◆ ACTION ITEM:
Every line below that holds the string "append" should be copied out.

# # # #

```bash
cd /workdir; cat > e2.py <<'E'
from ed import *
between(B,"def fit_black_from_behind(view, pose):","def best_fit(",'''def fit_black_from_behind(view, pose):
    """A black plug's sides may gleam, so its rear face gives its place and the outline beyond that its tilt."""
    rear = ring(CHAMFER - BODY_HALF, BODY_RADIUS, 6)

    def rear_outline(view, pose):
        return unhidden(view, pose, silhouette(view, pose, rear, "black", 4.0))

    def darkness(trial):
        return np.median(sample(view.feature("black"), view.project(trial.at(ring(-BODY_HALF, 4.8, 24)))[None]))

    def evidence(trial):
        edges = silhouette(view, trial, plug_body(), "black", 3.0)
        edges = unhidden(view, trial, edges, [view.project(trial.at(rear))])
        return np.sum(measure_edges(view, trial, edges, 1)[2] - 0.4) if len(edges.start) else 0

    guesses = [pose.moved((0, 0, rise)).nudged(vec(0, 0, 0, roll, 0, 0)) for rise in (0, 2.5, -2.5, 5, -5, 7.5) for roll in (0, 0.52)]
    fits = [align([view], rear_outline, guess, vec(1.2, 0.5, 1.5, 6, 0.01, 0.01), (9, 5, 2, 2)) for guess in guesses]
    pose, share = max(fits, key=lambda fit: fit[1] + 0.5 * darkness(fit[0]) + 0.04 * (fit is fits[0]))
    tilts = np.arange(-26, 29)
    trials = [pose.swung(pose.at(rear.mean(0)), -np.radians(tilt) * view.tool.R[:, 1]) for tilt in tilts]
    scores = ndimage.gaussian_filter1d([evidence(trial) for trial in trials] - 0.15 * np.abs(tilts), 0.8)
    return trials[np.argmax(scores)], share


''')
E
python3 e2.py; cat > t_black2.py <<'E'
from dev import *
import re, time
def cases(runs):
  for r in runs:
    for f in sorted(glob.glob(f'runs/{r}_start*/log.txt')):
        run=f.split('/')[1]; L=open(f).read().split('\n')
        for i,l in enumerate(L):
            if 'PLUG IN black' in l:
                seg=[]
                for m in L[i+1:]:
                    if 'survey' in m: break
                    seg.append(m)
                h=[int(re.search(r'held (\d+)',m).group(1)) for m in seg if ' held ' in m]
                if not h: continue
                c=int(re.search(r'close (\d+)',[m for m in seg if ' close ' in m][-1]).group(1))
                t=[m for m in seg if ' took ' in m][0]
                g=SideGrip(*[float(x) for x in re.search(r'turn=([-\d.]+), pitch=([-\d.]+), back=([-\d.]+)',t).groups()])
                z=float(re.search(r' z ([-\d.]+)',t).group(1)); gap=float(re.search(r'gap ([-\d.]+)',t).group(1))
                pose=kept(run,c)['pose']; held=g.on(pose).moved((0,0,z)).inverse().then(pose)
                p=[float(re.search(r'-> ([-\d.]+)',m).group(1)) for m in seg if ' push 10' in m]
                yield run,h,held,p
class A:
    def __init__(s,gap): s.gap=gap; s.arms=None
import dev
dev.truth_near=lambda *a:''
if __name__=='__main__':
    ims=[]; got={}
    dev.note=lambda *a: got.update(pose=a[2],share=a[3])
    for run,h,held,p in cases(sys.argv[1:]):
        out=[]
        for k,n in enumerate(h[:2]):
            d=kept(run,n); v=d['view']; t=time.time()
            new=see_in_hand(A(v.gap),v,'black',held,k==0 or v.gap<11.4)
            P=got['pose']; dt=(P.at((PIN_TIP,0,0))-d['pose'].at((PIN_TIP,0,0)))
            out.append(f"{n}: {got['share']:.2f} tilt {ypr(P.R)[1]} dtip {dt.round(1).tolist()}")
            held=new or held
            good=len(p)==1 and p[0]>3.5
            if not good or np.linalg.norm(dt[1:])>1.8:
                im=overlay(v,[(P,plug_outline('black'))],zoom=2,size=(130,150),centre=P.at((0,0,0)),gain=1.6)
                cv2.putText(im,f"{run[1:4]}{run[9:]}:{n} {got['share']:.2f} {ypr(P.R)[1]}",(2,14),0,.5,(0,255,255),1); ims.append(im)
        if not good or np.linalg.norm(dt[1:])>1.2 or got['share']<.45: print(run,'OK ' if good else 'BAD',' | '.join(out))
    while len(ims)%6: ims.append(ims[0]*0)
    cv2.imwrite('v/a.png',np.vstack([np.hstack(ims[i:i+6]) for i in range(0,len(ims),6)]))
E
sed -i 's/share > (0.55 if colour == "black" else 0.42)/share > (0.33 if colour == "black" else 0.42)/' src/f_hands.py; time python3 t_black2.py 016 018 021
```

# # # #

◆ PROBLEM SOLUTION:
                    seg.append(m)
            out.append(f"{n}: {got['share']:.2f} tilt {ypr(P.R)[1]} dtip {dt.round(1).tolist()}")
                cv2.putText(im,f"{run[1:4]}{run[9:]}:{n} {got['share']:.2f} {ypr(P.R)[1]}",(2,14),0,.5,(0,255,255),1); ims.append(im)
    while len(ims)%6: ims.append(ims[0]*0)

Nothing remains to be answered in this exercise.